Когда огонь стал уже четко различим, следователь резко натянул поводья - так, что конь захрапел и едва не вскинулся на дыбы, - спрыгнул на землю и бегом бросился вперед.
Увидев картину, представшую его глазам через несколько мгновений, Кристиан невольно замер. Вокруг ярко полыхающего костра под постепенно светлеющим небом двигался в каком-то фантасмагорическом танце человек, по внешнему описанию, несомненно, бывший Людвигом Цукербротом. Хальс не сразу смог понять, что именно было не так с беглым торговцем тканями, пока тот не повернулся к нему лицом, а затем и левым боком, и огонь перестал загораживать его, искажая картину. На груди безумного лунопоклонника зияла рана, очевидно, нанесенная неким ритуальным оружием, из которой толчками выплескивалась ярко-алая кровь, уже насквозь пропитавшая одежду Цукерброта.
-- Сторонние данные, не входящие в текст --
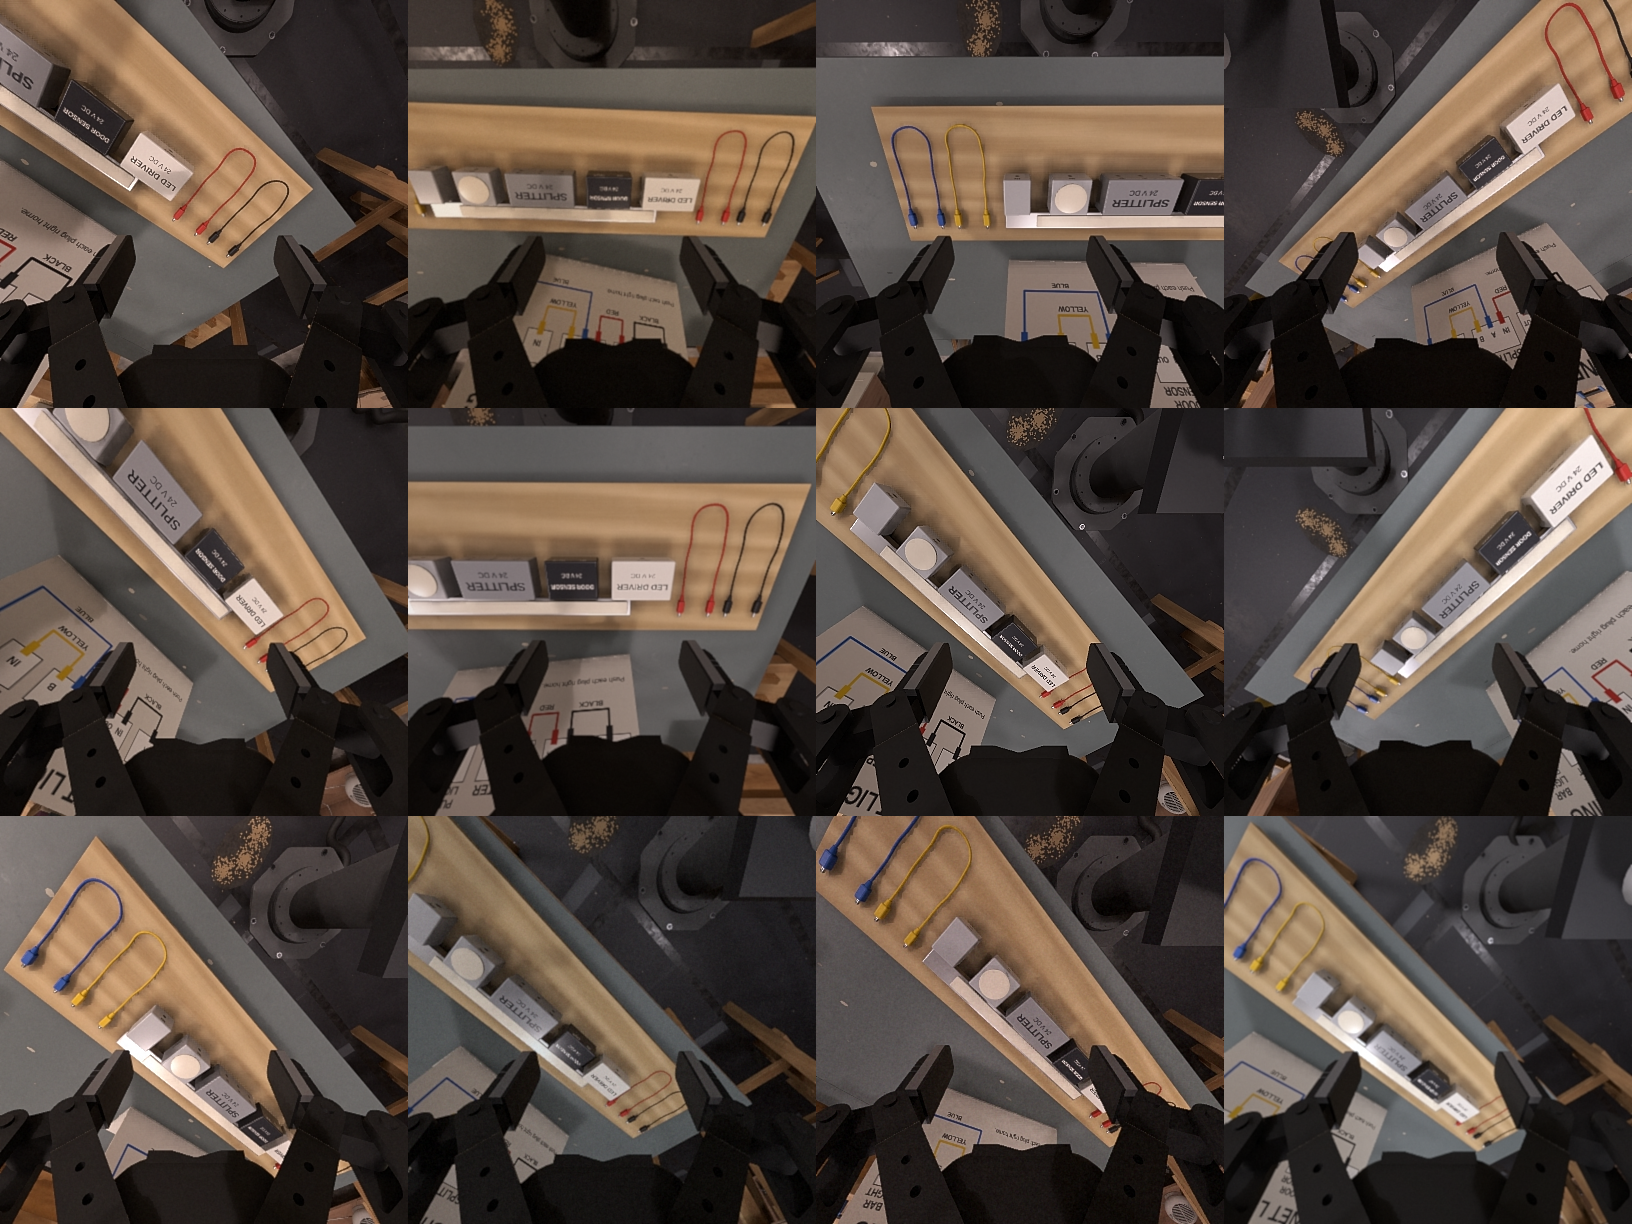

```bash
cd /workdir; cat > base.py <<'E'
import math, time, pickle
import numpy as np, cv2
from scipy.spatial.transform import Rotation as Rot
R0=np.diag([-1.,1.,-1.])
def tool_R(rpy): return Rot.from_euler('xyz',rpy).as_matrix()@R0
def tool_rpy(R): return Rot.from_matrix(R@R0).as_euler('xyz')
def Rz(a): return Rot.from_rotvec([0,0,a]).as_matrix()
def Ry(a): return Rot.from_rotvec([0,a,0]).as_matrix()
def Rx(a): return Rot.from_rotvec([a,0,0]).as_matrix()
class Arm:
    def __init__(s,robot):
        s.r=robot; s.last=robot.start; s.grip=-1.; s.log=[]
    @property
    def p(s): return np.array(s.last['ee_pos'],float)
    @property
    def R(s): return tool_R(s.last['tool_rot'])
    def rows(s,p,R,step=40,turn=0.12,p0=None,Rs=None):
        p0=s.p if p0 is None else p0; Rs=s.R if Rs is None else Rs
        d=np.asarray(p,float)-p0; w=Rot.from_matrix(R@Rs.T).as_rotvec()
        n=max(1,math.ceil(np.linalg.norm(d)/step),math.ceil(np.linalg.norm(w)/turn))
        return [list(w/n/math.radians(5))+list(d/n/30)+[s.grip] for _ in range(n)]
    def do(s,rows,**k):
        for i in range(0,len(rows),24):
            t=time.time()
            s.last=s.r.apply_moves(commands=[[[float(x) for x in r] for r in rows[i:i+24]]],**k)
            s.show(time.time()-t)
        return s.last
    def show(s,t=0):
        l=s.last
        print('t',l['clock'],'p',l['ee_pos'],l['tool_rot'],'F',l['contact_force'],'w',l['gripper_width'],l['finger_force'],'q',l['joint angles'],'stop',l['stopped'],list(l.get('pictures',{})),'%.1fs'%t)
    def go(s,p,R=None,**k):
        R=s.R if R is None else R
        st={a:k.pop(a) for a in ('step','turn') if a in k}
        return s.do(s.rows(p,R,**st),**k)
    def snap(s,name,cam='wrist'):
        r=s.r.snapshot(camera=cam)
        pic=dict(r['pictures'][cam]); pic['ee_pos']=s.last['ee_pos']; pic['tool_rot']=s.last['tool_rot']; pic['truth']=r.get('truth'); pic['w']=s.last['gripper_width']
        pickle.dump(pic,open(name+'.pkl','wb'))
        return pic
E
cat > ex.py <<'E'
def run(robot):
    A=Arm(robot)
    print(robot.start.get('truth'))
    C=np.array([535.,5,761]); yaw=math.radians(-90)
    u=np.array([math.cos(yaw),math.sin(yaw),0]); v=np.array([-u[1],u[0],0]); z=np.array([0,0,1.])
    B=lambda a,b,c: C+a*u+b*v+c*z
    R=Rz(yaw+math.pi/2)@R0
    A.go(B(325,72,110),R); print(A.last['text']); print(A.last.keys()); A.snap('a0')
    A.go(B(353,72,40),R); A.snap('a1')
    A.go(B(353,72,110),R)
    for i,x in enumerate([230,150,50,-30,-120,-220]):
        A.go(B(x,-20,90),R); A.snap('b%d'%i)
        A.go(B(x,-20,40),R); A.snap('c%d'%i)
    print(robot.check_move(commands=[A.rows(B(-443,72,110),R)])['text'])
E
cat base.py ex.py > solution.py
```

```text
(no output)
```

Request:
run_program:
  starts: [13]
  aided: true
Знания Кристиана в области анатомии и медицины были весьма поверхностны, но здравый смысл подсказывал, что жить торговцу остается меньше минуты. Даже если сейчас он, Кристиан Хальс, сумеет остановить этот кошмарный танец и перевяжет рану, довезти задержанного до города живым поможет разве что чудо Господне.